Compressed air energy storage is a promising technology with the advantages of zero pollution, long lifetime, low maintenance, and minimal environmental impact. However, compressed air energy storage has some disadvantages, such as low efficiency and low energy density. A parallel operation mode of pneumatic motor is proposed in this study to improve the power performance, energy conversion efficiency, and economy of compressed air energy storage system. First, the test bench of compressed air energy storage system is established. Then, the influence of key parameters, such as current, rotating speed, and regulated pressure, on the output performance of compressed air energy storage system is investigated in this study.
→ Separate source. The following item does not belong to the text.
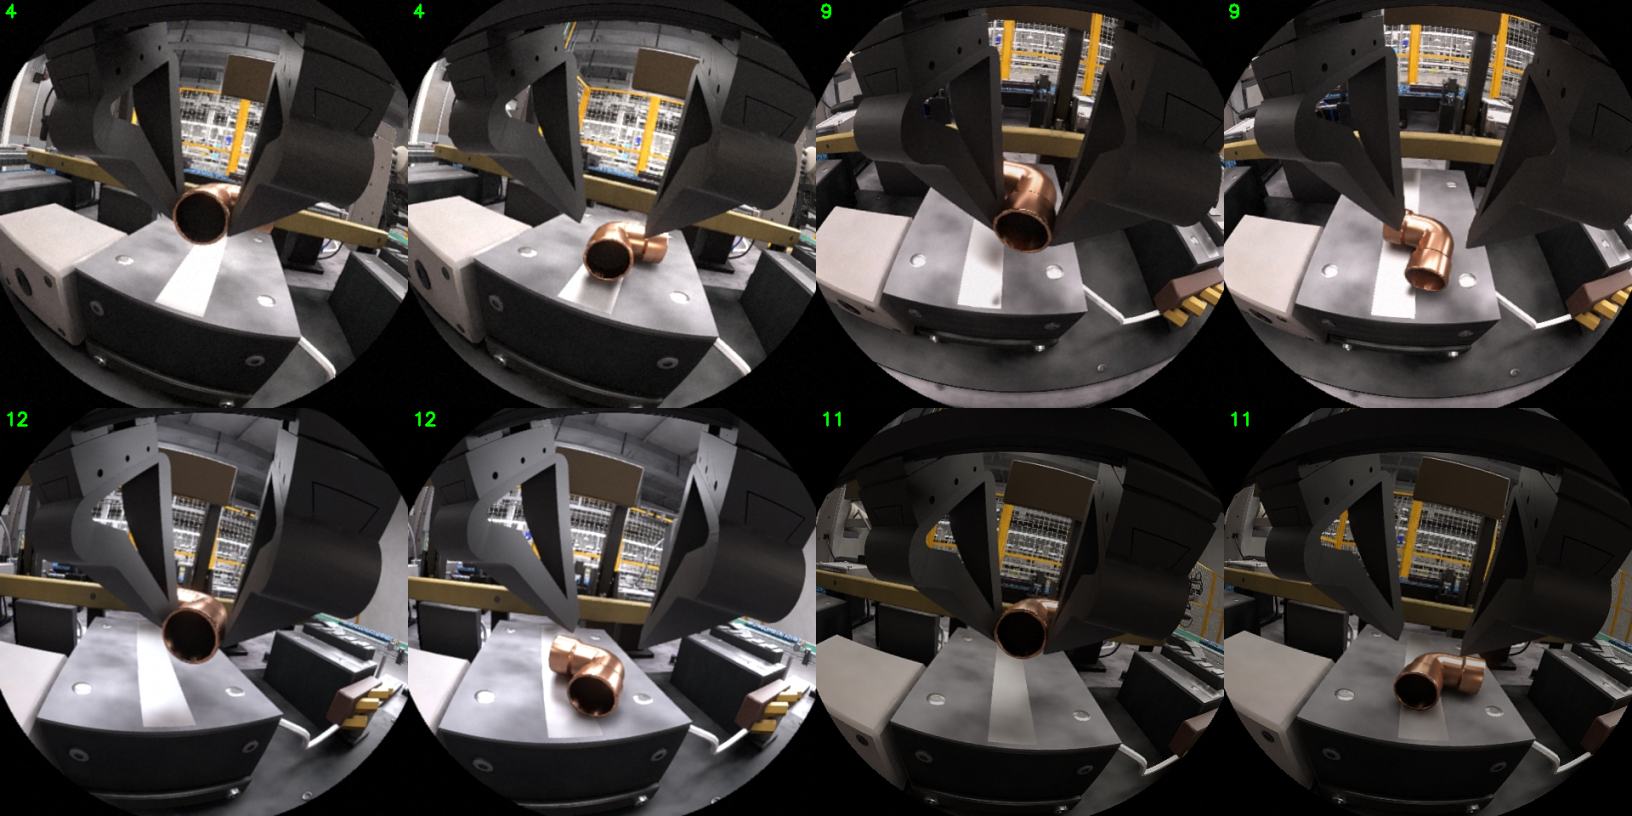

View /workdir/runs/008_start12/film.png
Afterward, the interaction among volume flow rate, rotating speed, torque, output power of pneumatic motor, and the current, voltage, and output power of the generator, as well their influence on one another, are discussed. Finally, the output performances of compressed air energy storage system when the pneumatic motor works alone and in parallel are compared and analyzed. The experimental results show that the power performance, energy conversion efficiency, and economy of compressed air energy storage system can be improved when the pneumatic motor works in parallel operation mode. The minimum compressed air consumption rate is 0.1369 g/J, the maximum power output is 818 W, the maximum efficiency of the generator is 88.7%, and the maximum efficiency of pneumatic motor is 6.5% when the pneumatic motor works in parallel operation mode.

Suggested Citation

  • Xu, Yonghong & Zhang, Hongguang & Yang, Fubin & Tong, Liang & Yan, Dong & Yang, Yifan & Wang, Yan & Wu, Yuting, 2022. "Performance of compressed air energy storage system under parallel operation mode of pneumatic motor," Renewable Energy, Elsevier, vol. 200(C), pages 185-217.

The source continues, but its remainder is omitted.